They were standing, and Charles waved toward the dining-room. “Suppose we go in there and have a drink.” In Havana he continually found himself in situations of the most gratifying maturity—here he was, in the dining-room of the Inglaterra Hotel, with a tall rum punch before him, and a mature looking cigar. He was a little doubtful about the latter, its length was formidable; and he delayed lighting it until Andrés had partly eclipsed himself in smoke. But, to 39 his private satisfaction, Charles enjoyed the cigar completely.
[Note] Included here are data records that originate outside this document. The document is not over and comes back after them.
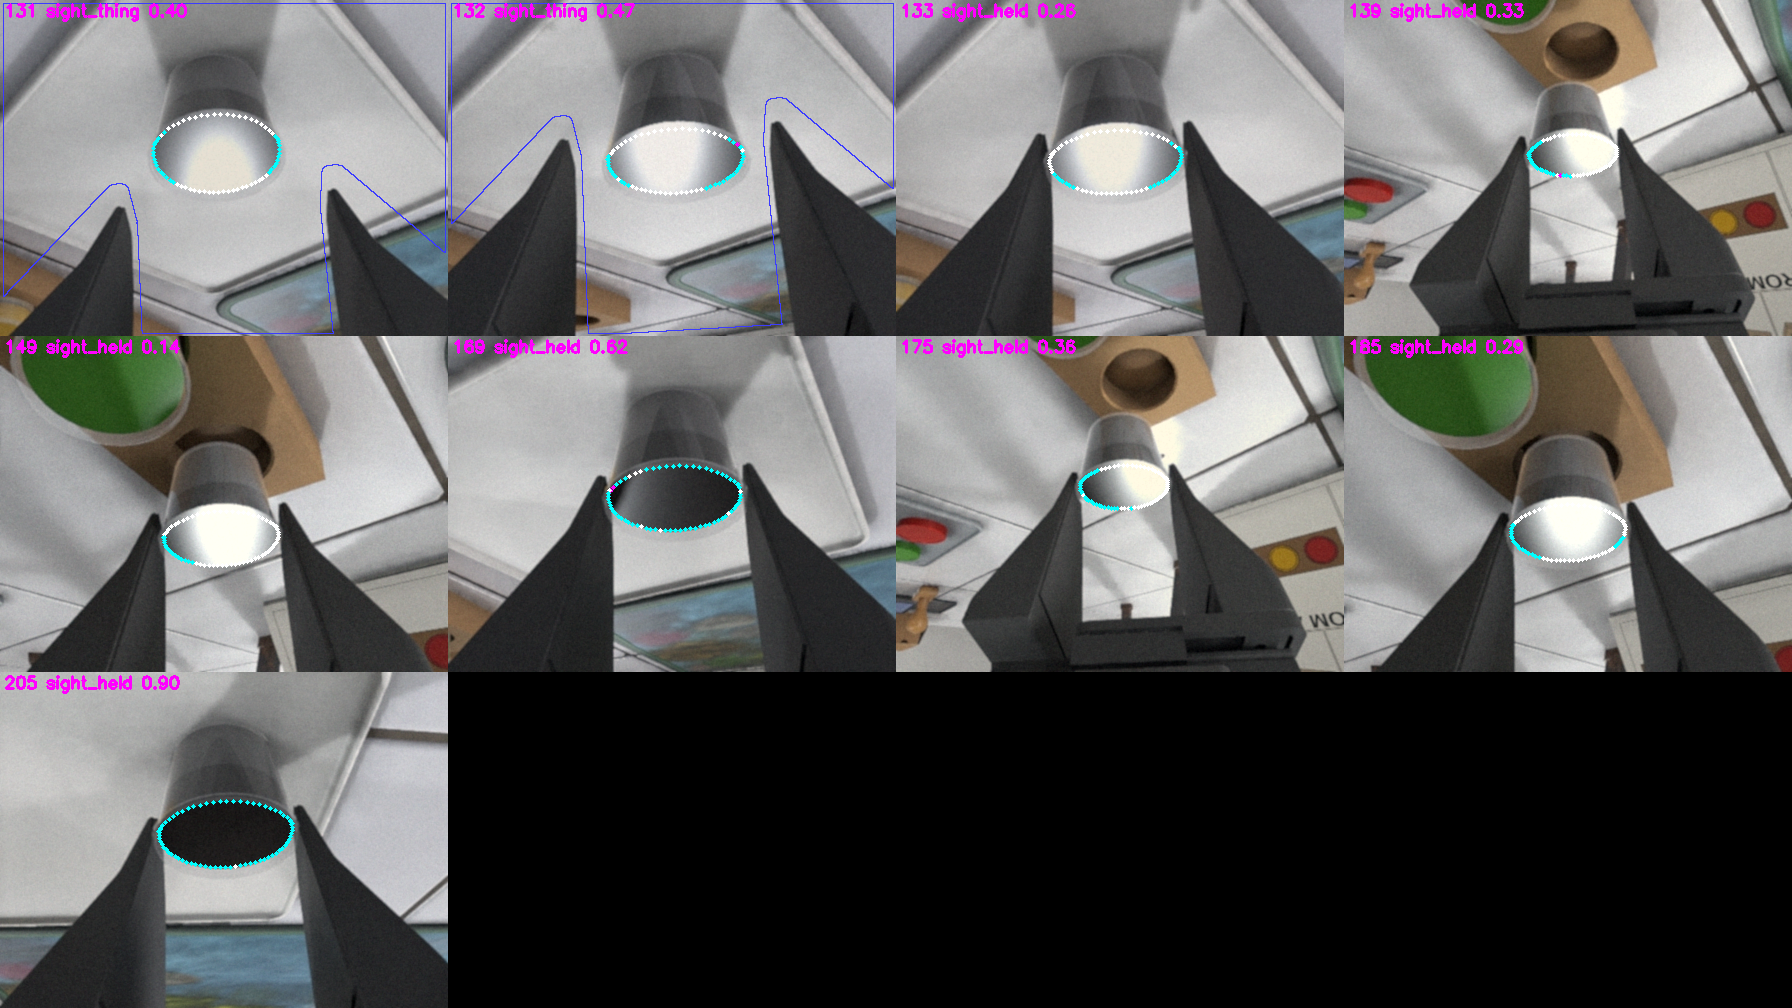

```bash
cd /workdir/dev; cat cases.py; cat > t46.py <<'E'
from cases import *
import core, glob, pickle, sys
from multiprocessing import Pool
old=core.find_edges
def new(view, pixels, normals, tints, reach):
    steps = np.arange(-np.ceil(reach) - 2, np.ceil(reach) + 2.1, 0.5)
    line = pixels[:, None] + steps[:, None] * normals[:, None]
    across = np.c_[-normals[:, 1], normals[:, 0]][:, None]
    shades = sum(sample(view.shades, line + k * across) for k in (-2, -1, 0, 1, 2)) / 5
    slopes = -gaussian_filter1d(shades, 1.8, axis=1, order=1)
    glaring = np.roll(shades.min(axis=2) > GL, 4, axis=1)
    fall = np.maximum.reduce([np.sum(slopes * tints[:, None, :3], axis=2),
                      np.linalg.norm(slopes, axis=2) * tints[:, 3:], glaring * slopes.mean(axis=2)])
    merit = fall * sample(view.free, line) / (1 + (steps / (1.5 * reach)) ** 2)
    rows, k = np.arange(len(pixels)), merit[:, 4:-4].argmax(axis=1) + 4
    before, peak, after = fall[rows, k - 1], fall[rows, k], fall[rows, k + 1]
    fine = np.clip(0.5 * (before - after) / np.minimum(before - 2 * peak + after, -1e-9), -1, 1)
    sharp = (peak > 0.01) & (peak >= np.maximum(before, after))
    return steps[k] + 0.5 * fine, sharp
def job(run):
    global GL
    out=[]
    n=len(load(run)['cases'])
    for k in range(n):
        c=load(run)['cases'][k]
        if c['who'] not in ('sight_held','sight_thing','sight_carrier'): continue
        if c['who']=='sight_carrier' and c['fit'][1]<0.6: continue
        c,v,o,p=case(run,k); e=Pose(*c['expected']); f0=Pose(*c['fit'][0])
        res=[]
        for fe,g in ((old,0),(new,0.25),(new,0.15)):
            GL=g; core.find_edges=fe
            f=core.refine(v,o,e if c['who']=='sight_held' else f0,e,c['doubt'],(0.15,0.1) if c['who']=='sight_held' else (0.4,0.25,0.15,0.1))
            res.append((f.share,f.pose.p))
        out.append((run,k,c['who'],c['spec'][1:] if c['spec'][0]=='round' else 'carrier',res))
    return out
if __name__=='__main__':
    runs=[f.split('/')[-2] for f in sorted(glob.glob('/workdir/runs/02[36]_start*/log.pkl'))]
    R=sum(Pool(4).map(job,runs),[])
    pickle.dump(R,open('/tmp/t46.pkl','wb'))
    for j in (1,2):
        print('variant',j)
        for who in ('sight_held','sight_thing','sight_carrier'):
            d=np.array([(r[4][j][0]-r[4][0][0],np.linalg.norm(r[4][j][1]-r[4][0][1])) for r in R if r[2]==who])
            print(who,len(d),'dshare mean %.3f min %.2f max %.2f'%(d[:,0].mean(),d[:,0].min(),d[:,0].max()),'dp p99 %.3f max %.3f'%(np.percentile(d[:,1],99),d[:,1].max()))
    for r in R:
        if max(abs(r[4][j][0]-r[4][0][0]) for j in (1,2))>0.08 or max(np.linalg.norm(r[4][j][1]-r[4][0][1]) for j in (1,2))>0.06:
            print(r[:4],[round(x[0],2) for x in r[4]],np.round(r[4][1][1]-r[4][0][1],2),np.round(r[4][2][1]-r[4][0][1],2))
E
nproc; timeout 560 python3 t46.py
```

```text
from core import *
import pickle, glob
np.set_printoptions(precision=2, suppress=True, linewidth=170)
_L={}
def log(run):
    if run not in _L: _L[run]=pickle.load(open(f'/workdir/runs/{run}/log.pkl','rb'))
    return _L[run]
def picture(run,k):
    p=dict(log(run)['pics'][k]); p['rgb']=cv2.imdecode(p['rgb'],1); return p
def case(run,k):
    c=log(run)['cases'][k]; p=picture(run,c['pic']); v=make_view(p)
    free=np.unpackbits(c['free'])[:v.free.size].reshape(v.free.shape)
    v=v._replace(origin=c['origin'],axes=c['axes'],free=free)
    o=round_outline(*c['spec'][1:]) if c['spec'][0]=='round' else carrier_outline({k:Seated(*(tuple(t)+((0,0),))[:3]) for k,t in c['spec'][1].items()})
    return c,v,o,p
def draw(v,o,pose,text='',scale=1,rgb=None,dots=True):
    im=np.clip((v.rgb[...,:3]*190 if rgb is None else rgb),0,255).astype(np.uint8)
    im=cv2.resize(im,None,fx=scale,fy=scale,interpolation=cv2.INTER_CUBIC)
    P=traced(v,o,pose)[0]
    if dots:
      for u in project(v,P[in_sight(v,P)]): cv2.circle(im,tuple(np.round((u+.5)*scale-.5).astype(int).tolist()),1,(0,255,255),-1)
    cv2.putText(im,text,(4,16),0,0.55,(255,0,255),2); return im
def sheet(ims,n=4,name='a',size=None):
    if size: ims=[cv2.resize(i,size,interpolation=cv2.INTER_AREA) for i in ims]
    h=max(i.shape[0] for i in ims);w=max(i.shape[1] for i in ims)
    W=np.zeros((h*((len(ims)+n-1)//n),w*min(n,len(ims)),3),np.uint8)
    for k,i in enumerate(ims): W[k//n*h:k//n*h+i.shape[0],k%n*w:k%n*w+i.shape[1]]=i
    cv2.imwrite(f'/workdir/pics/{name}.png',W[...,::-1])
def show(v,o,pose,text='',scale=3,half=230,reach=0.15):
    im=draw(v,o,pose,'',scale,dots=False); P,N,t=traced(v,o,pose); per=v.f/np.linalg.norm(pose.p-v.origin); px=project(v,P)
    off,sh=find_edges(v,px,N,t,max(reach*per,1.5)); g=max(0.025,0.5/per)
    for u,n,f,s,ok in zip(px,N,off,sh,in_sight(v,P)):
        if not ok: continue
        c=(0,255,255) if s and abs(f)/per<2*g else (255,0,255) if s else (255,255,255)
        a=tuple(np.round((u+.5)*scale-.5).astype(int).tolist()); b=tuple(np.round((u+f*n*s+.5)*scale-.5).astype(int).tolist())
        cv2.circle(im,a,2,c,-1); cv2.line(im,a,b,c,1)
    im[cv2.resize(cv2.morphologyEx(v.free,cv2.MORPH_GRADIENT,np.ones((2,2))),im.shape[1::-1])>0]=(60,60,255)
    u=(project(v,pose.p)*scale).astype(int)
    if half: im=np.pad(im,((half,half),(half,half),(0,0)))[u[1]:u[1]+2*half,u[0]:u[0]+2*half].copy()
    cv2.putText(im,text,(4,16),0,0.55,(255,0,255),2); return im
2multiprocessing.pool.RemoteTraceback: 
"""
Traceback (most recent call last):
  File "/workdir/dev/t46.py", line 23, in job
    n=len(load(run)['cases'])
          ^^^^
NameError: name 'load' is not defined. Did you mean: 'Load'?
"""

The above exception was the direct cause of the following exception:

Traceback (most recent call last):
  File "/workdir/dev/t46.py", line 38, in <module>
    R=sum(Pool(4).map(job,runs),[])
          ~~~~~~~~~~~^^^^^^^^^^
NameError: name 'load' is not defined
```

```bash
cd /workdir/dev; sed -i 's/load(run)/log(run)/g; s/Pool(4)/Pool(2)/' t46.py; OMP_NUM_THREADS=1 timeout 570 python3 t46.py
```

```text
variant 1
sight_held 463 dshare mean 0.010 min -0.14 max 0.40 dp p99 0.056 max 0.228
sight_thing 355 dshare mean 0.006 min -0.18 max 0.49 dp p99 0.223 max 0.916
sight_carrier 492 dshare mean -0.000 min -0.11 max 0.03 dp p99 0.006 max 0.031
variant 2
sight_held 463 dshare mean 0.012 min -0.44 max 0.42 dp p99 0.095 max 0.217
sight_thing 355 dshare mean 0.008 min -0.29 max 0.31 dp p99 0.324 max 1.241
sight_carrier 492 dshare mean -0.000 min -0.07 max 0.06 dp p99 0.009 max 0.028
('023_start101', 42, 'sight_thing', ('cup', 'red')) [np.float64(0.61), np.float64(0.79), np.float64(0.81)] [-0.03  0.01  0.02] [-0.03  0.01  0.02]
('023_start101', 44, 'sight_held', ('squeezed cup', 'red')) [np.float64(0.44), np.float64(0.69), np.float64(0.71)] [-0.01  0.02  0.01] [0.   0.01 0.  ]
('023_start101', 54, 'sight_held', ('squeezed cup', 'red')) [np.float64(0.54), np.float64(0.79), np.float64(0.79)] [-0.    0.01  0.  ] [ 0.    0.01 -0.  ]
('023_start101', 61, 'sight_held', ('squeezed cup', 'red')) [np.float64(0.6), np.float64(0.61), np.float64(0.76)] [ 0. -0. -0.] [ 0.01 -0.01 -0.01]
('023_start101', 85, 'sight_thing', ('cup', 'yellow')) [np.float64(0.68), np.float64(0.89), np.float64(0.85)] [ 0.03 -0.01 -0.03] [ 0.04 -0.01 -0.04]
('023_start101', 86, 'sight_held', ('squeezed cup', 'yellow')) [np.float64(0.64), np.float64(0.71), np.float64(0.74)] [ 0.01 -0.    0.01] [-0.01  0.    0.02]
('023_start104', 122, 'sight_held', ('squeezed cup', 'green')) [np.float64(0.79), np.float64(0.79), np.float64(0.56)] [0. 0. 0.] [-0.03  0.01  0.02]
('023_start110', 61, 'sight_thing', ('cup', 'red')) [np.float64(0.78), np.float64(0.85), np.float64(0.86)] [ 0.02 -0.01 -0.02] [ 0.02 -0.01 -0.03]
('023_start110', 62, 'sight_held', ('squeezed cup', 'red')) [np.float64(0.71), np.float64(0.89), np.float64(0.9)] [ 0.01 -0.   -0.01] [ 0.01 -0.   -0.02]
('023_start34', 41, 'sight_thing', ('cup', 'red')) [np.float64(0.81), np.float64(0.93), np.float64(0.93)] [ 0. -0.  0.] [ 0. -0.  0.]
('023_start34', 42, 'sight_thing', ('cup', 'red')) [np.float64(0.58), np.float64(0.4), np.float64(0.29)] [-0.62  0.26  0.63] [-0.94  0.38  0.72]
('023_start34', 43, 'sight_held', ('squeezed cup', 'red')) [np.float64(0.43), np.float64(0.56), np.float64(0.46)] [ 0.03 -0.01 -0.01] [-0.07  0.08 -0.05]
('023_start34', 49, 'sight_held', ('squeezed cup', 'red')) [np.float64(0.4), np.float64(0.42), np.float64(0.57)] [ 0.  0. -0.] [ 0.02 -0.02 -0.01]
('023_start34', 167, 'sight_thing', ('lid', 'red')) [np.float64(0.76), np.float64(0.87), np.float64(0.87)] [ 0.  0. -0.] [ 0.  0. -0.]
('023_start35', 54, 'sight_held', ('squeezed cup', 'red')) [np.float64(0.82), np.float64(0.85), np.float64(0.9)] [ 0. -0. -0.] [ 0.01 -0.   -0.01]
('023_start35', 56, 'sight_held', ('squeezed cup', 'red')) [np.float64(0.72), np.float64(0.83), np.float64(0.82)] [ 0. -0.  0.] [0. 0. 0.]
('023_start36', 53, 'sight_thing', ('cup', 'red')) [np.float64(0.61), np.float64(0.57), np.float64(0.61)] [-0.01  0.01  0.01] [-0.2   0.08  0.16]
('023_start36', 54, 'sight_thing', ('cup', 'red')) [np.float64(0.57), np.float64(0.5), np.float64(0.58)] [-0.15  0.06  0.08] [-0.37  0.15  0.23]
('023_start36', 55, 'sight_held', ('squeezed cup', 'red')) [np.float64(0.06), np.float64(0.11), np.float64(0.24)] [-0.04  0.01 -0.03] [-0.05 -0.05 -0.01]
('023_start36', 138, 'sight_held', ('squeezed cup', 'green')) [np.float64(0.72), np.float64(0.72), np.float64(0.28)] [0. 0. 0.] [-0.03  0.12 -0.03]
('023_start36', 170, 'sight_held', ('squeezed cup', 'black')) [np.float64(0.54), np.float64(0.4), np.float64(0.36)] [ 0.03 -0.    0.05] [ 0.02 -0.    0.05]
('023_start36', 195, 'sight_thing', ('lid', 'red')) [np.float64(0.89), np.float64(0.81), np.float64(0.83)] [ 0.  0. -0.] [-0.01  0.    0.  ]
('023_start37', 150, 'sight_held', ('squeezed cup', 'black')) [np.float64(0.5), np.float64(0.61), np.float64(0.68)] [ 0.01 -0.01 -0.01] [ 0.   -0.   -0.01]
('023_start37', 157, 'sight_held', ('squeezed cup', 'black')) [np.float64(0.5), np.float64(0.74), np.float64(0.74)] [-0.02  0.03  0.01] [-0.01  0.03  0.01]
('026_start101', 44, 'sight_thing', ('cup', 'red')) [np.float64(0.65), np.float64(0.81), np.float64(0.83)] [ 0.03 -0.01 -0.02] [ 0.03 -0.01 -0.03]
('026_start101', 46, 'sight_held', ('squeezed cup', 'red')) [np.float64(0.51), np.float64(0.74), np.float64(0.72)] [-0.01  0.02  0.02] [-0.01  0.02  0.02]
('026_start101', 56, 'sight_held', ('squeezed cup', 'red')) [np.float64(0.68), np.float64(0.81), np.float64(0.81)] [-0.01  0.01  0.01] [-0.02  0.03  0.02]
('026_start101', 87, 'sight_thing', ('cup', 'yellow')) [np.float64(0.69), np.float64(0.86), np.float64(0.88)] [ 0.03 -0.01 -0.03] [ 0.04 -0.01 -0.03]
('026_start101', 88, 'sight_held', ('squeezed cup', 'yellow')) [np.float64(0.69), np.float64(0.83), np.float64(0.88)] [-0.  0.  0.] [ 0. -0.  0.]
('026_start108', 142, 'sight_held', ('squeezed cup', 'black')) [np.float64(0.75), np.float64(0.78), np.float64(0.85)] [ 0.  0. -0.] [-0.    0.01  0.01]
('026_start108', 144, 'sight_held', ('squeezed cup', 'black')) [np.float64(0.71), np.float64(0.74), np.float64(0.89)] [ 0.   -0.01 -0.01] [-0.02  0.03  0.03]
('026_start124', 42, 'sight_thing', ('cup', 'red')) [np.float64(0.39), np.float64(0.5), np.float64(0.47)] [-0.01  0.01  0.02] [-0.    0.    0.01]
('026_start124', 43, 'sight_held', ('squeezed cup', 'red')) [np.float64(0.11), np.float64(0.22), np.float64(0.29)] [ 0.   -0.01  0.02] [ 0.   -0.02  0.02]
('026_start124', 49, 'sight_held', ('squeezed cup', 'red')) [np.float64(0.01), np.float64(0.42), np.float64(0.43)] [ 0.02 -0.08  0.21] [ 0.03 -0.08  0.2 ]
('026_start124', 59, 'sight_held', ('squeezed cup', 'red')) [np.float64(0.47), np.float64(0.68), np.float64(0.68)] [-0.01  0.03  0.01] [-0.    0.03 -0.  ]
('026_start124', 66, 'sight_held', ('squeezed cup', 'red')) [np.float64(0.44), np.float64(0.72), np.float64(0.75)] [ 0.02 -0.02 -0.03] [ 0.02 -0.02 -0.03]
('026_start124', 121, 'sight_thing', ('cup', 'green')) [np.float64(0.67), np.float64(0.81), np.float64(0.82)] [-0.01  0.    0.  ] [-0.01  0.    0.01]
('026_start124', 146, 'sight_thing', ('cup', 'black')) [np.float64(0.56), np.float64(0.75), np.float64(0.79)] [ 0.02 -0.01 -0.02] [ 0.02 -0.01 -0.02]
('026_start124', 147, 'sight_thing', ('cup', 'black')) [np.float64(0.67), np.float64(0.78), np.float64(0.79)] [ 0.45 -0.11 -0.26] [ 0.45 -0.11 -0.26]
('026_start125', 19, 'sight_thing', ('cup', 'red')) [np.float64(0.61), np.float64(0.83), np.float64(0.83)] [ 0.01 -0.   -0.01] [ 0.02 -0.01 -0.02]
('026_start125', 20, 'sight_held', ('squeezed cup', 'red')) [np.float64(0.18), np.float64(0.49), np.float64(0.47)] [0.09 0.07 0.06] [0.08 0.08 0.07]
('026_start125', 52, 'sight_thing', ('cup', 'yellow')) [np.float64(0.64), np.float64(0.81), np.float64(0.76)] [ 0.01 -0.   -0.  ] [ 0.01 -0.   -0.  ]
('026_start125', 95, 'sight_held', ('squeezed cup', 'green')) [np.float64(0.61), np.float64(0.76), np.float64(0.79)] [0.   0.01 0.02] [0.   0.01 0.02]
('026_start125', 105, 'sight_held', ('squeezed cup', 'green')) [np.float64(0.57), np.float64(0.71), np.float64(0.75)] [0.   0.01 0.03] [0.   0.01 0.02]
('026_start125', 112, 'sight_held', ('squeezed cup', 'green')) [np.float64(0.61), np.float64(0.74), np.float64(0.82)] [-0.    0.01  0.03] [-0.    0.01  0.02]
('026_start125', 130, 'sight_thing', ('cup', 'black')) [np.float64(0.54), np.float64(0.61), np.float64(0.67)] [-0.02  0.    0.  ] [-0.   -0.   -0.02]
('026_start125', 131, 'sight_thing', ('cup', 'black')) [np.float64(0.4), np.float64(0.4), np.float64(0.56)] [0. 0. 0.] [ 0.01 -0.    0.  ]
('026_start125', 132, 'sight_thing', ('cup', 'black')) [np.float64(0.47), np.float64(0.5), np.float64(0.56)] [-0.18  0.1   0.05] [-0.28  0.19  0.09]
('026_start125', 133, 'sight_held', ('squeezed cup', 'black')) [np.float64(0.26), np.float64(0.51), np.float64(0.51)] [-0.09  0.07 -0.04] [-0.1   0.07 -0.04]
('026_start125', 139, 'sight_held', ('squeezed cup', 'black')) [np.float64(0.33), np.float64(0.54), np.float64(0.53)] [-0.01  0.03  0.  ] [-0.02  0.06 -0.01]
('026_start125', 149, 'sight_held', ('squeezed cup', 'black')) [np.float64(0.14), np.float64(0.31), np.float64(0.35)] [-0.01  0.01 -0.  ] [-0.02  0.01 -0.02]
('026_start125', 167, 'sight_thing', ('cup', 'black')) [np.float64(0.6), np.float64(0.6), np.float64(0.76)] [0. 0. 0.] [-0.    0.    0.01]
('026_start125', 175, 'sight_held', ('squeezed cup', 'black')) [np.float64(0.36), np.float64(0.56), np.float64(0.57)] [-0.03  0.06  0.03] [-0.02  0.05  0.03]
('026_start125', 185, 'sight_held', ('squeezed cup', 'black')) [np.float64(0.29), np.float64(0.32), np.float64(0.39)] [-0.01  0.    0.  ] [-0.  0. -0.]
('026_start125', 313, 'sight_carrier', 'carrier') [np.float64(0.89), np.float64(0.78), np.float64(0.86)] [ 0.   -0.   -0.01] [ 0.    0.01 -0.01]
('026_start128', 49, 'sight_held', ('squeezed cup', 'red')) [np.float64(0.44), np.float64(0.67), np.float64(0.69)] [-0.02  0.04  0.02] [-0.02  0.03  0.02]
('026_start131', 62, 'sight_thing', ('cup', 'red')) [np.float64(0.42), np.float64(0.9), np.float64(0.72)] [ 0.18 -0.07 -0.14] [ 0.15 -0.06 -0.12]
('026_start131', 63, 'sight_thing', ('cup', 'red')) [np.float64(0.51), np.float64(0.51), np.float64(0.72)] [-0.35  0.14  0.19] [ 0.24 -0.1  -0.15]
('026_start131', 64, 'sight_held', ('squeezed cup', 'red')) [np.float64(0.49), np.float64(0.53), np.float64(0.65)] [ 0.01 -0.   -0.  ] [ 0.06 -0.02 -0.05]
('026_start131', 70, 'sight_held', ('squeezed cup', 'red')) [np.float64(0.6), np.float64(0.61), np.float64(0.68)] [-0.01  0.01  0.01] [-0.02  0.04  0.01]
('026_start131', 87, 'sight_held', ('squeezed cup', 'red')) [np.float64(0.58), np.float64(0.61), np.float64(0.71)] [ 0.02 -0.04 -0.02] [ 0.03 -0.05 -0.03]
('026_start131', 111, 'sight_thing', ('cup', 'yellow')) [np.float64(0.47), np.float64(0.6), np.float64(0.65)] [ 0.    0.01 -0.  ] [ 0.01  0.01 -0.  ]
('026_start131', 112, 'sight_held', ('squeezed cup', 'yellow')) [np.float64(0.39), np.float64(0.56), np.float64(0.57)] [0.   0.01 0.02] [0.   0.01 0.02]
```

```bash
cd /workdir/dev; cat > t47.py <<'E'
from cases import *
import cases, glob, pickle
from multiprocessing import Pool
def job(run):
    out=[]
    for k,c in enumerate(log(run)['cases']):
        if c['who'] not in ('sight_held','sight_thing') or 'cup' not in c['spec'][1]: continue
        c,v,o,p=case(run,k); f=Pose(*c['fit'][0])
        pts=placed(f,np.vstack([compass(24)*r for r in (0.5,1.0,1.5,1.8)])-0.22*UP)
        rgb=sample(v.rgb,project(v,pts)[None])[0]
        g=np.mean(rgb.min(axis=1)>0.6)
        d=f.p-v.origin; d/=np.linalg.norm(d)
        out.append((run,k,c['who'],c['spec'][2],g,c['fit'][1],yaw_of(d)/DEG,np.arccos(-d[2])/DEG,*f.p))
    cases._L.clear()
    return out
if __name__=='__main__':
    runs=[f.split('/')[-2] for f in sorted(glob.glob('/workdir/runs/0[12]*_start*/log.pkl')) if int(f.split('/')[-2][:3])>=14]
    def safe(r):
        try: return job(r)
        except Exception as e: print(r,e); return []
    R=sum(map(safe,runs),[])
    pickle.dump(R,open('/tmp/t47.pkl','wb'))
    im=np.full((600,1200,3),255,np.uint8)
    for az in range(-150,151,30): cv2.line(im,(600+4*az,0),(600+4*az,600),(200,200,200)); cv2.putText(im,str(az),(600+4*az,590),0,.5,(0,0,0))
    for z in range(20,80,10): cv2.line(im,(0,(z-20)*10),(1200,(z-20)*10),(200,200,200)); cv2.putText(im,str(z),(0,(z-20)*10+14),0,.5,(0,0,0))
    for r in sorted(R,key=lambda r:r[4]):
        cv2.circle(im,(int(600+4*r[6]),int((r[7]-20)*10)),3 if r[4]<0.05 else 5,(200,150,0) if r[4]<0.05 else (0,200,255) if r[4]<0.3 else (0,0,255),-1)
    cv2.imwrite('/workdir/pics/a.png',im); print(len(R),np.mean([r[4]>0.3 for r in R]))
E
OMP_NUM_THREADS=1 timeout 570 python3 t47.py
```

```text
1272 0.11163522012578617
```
He liked his companion enormously, noticing, as they sat in a comfortable silence, fresh details: Andrés’ hair, ink-black, grew in a peak on his forehead; the silk case which held his cigars was bound in gold; his narrow shoes were patent leather with high heels. But what, above all else, impressed Charles, was his evidently worldly poise, the palpable air of experience that clung to him. Andrés was at once younger and much older than himself.
“How are you interested?” Andrés asked, “in ... girls? I know some very nice ones.”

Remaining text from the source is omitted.